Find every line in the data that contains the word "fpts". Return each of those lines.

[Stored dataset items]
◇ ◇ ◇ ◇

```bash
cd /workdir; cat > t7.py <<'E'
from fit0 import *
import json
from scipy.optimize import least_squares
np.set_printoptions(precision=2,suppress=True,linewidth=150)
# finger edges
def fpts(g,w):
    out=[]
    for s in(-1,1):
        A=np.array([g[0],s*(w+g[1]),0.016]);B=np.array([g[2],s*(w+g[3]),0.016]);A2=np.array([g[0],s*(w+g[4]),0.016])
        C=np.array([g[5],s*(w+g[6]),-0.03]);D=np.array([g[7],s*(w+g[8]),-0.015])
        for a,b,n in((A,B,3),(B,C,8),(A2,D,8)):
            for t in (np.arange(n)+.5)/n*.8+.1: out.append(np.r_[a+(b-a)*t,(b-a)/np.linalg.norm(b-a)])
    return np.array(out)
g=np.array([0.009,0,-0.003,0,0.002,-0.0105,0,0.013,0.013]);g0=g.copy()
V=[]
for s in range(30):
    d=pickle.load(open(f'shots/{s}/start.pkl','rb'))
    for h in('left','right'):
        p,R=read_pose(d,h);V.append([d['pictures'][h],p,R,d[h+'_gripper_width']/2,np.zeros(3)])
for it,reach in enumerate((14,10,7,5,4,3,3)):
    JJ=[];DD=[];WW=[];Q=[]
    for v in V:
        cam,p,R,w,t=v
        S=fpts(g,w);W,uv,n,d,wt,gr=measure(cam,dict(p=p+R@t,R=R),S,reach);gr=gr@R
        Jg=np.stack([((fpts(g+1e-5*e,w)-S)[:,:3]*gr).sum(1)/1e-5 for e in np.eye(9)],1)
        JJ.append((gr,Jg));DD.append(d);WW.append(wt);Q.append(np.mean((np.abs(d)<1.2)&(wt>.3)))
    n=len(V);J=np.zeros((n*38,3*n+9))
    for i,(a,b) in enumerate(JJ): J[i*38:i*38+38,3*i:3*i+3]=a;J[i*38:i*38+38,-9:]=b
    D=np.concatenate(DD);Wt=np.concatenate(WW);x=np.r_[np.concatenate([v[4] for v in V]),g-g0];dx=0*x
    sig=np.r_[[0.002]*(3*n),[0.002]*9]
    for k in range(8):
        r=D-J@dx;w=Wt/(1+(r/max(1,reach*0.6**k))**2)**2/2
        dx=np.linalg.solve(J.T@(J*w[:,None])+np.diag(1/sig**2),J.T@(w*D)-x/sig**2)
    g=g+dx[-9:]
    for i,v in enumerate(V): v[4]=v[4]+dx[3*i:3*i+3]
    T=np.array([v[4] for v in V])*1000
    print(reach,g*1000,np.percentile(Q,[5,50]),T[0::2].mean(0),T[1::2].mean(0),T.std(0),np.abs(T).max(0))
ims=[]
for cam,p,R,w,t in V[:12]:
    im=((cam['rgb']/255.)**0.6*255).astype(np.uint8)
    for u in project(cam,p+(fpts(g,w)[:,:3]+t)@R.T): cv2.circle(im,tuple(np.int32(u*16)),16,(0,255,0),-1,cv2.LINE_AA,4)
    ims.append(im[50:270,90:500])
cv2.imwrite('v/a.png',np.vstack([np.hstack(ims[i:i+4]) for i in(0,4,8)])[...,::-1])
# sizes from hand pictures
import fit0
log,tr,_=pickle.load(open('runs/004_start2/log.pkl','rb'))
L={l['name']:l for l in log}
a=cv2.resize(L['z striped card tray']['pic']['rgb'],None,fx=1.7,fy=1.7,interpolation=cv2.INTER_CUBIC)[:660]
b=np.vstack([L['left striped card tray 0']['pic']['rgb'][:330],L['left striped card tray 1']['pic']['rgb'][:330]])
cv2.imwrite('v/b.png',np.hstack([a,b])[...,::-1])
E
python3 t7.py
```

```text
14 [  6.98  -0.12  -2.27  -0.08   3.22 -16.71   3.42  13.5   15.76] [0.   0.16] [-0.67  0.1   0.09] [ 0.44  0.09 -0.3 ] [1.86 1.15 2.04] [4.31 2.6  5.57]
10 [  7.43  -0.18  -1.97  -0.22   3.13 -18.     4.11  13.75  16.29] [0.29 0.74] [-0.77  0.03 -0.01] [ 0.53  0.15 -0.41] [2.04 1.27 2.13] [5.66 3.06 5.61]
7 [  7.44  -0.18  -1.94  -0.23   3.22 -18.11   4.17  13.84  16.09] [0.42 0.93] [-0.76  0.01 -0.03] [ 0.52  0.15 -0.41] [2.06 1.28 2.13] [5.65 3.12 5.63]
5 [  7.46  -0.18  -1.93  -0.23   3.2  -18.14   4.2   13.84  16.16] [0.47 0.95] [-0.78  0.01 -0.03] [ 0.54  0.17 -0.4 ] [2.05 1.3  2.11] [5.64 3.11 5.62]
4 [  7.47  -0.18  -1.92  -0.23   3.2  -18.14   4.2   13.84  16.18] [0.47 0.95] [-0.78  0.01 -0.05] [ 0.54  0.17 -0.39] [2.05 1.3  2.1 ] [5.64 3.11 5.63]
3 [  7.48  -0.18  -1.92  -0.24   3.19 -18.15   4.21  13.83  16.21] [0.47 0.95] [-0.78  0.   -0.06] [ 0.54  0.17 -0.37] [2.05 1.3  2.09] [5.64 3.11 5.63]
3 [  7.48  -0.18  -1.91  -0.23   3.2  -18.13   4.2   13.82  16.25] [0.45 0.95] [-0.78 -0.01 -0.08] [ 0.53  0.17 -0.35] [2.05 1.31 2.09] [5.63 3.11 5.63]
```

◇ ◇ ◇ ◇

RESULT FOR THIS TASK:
def fpts(g,w):
        S=fpts(g,w);W,uv,n,d,wt,gr=measure(cam,dict(p=p+R@t,R=R),S,reach);gr=gr@R
        Jg=np.stack([((fpts(g+1e-5*e,w)-S)[:,:3]*gr).sum(1)/1e-5 for e in np.eye(9)],1)
    for u in project(cam,p+(fpts(g,w)[:,:3]+t)@R.T): cv2.circle(im,tuple(np.int32(u*16)),16,(0,255,0),-1,cv2.LINE_AA,4)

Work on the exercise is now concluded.